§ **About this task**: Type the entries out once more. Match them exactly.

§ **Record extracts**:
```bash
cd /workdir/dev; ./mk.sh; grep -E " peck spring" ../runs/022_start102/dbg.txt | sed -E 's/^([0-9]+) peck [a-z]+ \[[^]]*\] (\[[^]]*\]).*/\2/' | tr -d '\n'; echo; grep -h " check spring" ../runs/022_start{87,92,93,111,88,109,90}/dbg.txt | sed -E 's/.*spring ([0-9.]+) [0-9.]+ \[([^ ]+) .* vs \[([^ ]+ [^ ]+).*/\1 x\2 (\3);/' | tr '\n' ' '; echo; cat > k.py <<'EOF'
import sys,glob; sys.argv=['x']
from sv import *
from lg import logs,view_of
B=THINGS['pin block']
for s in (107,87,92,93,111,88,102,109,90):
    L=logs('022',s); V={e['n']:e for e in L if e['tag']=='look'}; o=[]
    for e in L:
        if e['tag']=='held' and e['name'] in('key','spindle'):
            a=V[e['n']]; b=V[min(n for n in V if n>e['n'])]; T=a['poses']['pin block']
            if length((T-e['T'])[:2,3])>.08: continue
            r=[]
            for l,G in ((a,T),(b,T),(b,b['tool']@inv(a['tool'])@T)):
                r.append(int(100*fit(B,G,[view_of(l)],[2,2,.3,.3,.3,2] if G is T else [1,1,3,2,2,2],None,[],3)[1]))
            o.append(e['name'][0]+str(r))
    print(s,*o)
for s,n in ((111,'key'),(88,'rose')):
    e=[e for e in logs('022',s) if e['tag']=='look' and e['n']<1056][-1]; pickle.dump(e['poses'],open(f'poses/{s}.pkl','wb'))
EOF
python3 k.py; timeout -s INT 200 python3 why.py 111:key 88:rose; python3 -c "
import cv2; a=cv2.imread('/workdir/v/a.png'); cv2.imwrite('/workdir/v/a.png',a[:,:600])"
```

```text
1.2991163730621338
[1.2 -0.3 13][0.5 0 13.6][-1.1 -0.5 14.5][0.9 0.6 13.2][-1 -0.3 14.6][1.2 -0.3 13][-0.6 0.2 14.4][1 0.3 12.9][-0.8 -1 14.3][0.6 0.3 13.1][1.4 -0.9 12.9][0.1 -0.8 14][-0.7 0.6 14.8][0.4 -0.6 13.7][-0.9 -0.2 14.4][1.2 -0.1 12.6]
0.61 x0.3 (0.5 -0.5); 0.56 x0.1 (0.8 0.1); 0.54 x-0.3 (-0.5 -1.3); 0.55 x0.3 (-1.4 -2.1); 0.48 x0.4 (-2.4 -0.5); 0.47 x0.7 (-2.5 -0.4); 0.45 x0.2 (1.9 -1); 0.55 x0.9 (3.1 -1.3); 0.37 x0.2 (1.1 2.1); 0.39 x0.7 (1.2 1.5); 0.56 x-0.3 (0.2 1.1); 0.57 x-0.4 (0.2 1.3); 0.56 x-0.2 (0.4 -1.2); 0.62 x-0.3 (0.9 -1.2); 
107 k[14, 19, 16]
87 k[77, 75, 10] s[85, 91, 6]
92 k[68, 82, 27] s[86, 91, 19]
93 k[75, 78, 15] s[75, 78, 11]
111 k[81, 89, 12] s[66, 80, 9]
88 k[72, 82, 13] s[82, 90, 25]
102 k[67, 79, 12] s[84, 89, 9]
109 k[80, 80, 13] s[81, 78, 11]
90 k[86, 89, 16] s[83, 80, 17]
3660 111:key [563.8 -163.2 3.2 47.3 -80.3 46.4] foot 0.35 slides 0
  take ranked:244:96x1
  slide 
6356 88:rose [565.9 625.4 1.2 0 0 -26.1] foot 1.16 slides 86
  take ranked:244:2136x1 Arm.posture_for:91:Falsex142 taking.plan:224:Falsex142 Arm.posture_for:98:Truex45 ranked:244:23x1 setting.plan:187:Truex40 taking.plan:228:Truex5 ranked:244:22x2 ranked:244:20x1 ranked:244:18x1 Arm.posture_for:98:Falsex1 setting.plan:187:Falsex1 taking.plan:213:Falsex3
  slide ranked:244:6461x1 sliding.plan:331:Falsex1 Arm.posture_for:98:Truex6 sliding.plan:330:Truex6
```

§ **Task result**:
```bash
cd /workdir/dev; ./mk.sh; grep -E " peck spring" ../runs/022_start102/dbg.txt | sed -E 's/^([0-9]+) peck [a-z]+ \[[^]]*\] (\[[^]]*\]).*/\2/' | tr -d '\n'; echo; grep -h " check spring" ../runs/022_start{87,92,93,111,88,109,90}/dbg.txt | sed -E 's/.*spring ([0-9.]+) [0-9.]+ \[([^ ]+) .* vs \[([^ ]+ [^ ]+).*/\1 x\2 (\3);/' | tr '\n' ' '; echo; cat > k.py <<'EOF'
import sys,glob; sys.argv=['x']
from sv import *
from lg import logs,view_of
B=THINGS['pin block']
for s in (107,87,92,93,111,88,102,109,90):
    L=logs('022',s); V={e['n']:e for e in L if e['tag']=='look'}; o=[]
    for e in L:
        if e['tag']=='held' and e['name'] in('key','spindle'):
            a=V[e['n']]; b=V[min(n for n in V if n>e['n'])]; T=a['poses']['pin block']
            if length((T-e['T'])[:2,3])>.08: continue
            r=[]
            for l,G in ((a,T),(b,T),(b,b['tool']@inv(a['tool'])@T)):
                r.append(int(100*fit(B,G,[view_of(l)],[2,2,.3,.3,.3,2] if G is T else [1,1,3,2,2,2],None,[],3)[1]))
            o.append(e['name'][0]+str(r))
    print(s,*o)
for s,n in ((111,'key'),(88,'rose')):
    e=[e for e in logs('022',s) if e['tag']=='look' and e['n']<1056][-1]; pickle.dump(e['poses'],open(f'poses/{s}.pkl','wb'))
EOF
python3 k.py; timeout -s INT 200 python3 why.py 111:key 88:rose; python3 -c "
import cv2; a=cv2.imread('/workdir/v/a.png'); cv2.imwrite('/workdir/v/a.png',a[:,:600])"
```

```text
1.2991163730621338
[1.2 -0.3 13][0.5 0 13.6][-1.1 -0.5 14.5][0.9 0.6 13.2][-1 -0.3 14.6][1.2 -0.3 13][-0.6 0.2 14.4][1 0.3 12.9][-0.8 -1 14.3][0.6 0.3 13.1][1.4 -0.9 12.9][0.1 -0.8 14][-0.7 0.6 14.8][0.4 -0.6 13.7][-0.9 -0.2 14.4][1.2 -0.1 12.6]
0.61 x0.3 (0.5 -0.5); 0.56 x0.1 (0.8 0.1); 0.54 x-0.3 (-0.5 -1.3); 0.55 x0.3 (-1.4 -2.1); 0.48 x0.4 (-2.4 -0.5); 0.47 x0.7 (-2.5 -0.4); 0.45 x0.2 (1.9 -1); 0.55 x0.9 (3.1 -1.3); 0.37 x0.2 (1.1 2.1); 0.39 x0.7 (1.2 1.5); 0.56 x-0.3 (0.2 1.1); 0.57 x-0.4 (0.2 1.3); 0.56 x-0.2 (0.4 -1.2); 0.62 x-0.3 (0.9 -1.2); 
107 k[14, 19, 16]
87 k[77, 75, 10] s[85, 91, 6]
92 k[68, 82, 27] s[86, 91, 19]
93 k[75, 78, 15] s[75, 78, 11]
111 k[81, 89, 12] s[66, 80, 9]
88 k[72, 82, 13] s[82, 90, 25]
102 k[67, 79, 12] s[84, 89, 9]
109 k[80, 80, 13] s[81, 78, 11]
90 k[86, 89, 16] s[83, 80, 17]
3660 111:key [563.8 -163.2 3.2 47.3 -80.3 46.4] foot 0.35 slides 0
  take ranked:244:96x1
  slide 
6356 88:rose [565.9 625.4 1.2 0 0 -26.1] foot 1.16 slides 86
  take ranked:244:2136x1 Arm.posture_for:91:Falsex142 taking.plan:224:Falsex142 Arm.posture_for:98:Truex45 ranked:244:23x1 setting.plan:187:Truex40 taking.plan:228:Truex5 ranked:244:22x2 ranked:244:20x1 ranked:244:18x1 Arm.posture_for:98:Falsex1 setting.plan:187:Falsex1 taking.plan:213:Falsex3
  slide ranked:244:6461x1 sliding.plan:331:Falsex1 Arm.posture_for:98:Truex6 sliding.plan:330:Truex6
```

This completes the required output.